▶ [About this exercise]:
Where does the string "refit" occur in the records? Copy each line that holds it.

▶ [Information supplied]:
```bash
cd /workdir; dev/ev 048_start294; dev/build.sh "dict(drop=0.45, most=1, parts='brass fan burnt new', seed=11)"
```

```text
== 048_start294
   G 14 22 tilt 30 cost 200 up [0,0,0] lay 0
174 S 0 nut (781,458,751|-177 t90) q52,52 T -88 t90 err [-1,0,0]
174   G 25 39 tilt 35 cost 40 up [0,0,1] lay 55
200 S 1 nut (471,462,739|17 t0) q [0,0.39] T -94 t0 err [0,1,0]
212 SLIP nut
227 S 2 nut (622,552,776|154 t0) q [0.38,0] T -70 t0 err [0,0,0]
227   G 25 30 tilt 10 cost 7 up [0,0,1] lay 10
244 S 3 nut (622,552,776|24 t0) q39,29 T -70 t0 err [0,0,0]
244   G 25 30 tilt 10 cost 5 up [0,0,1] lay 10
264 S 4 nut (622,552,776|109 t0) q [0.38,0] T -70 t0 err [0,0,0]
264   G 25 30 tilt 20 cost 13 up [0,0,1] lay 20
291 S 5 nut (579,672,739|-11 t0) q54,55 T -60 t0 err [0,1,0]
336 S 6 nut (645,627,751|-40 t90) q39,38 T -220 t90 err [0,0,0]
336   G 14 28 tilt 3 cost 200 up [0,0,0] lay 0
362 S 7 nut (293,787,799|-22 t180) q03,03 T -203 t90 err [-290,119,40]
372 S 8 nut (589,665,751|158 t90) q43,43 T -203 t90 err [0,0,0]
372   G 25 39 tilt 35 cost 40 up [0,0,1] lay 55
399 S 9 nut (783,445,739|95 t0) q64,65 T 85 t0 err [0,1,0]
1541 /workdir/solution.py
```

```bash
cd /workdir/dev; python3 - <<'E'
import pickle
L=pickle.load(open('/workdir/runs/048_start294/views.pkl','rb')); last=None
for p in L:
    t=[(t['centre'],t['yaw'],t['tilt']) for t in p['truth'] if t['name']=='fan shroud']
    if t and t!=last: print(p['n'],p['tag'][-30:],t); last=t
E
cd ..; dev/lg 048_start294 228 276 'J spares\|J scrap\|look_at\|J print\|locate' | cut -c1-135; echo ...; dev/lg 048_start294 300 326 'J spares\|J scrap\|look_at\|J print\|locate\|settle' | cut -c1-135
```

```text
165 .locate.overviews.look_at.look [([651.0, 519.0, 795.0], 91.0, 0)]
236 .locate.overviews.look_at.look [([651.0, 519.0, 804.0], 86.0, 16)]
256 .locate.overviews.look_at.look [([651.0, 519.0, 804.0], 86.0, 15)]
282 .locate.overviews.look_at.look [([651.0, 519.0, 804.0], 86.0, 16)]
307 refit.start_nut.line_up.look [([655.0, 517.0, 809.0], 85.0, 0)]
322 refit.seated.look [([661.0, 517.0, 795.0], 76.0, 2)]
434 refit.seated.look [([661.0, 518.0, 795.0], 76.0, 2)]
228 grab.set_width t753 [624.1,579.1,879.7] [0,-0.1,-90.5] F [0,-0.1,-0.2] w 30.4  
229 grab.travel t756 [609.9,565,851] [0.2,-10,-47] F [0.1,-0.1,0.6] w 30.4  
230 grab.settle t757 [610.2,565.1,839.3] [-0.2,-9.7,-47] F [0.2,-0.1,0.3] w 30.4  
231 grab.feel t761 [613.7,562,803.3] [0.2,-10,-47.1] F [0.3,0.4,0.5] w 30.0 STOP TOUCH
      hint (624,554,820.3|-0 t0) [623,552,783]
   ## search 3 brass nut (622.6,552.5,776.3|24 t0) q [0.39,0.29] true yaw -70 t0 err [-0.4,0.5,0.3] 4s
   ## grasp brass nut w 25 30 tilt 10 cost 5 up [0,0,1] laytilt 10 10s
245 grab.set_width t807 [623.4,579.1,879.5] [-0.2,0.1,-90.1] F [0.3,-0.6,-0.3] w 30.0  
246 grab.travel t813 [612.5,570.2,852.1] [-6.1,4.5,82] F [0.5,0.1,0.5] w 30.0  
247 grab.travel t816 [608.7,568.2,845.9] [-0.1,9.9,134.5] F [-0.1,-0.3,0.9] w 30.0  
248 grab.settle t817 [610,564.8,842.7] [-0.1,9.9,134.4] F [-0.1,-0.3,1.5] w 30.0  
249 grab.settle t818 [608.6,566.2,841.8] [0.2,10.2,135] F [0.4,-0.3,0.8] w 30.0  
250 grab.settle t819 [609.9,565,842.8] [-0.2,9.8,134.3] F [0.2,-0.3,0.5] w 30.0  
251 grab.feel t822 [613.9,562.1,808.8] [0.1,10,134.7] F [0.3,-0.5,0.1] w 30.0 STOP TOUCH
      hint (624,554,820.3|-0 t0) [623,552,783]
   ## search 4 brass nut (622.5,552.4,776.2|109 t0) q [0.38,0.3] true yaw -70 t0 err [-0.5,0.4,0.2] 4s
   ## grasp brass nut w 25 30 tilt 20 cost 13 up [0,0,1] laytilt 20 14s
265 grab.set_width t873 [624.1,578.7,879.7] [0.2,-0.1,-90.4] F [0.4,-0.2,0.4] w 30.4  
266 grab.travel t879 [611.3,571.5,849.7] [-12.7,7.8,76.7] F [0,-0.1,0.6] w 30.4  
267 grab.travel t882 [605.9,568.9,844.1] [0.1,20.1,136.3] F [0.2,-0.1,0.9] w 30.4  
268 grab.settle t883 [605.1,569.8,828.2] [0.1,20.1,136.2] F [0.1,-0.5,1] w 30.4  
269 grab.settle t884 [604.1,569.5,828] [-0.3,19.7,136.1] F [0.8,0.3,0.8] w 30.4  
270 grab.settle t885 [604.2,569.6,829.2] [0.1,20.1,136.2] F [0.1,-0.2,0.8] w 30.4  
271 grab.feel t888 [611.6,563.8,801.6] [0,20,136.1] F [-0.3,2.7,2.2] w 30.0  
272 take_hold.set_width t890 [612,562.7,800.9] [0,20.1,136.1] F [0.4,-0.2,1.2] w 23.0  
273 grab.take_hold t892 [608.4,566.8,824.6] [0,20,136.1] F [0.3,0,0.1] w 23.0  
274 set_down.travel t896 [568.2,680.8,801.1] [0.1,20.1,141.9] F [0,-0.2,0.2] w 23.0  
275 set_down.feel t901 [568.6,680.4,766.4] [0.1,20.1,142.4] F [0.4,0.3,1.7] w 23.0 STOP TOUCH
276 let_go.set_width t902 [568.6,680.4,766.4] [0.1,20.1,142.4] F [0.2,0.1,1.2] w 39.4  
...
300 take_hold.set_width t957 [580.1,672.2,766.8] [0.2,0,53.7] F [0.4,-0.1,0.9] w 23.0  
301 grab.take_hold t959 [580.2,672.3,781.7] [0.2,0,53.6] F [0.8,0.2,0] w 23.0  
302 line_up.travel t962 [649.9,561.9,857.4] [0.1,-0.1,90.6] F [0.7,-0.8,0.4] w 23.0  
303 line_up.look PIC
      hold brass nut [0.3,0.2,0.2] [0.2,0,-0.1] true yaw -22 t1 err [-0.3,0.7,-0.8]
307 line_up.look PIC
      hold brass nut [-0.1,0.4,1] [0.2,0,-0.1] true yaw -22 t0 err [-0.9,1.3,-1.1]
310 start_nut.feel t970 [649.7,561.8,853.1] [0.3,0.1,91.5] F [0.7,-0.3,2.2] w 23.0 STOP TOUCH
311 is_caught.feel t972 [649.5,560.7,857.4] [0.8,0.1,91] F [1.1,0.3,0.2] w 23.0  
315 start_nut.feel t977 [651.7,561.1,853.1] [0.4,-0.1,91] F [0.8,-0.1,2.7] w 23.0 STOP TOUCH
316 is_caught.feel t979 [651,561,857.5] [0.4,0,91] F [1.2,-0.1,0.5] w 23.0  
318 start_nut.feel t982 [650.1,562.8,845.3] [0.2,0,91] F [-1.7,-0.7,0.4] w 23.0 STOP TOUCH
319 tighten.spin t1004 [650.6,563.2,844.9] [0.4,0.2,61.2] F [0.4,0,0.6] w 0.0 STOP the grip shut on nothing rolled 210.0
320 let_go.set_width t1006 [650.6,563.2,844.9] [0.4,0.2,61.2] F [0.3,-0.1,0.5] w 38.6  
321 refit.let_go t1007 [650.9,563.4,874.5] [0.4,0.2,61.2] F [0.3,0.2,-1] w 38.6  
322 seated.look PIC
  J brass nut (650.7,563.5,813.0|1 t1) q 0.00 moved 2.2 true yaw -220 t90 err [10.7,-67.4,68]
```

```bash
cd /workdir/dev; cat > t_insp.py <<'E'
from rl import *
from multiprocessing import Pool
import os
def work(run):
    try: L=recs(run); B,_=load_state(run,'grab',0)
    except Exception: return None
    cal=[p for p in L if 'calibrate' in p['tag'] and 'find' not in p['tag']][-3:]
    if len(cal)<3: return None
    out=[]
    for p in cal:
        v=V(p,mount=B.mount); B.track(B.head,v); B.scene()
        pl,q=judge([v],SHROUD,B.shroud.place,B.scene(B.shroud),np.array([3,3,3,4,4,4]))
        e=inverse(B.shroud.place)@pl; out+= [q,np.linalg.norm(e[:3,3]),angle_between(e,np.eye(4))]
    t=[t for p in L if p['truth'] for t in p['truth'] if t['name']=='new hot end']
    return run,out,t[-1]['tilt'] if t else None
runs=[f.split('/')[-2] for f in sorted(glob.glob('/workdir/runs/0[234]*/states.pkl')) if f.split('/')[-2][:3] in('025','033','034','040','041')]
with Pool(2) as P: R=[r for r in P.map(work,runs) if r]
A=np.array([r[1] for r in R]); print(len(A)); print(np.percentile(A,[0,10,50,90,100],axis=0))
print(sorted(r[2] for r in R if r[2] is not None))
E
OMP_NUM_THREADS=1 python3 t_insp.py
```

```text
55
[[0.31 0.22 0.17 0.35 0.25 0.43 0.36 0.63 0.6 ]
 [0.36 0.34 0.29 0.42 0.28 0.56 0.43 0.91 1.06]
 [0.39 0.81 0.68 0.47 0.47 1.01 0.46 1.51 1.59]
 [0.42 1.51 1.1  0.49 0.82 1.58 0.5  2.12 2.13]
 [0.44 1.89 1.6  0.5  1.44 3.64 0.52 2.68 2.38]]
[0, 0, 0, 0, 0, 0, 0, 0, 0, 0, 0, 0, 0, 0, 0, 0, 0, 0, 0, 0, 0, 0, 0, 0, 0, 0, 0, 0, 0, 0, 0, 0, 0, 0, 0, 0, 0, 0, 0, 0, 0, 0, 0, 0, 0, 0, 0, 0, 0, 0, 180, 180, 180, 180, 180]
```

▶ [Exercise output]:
307 refit.start_nut.line_up.look [([655.0, 517.0, 809.0], 85.0, 0)]
322 refit.seated.look [([661.0, 517.0, 795.0], 76.0, 2)]
434 refit.seated.look [([661.0, 518.0, 795.0], 76.0, 2)]
321 refit.let_go t1007 [650.9,563.4,874.5] [0.4,0.2,61.2] F [0.3,0.2,-1] w 38.6  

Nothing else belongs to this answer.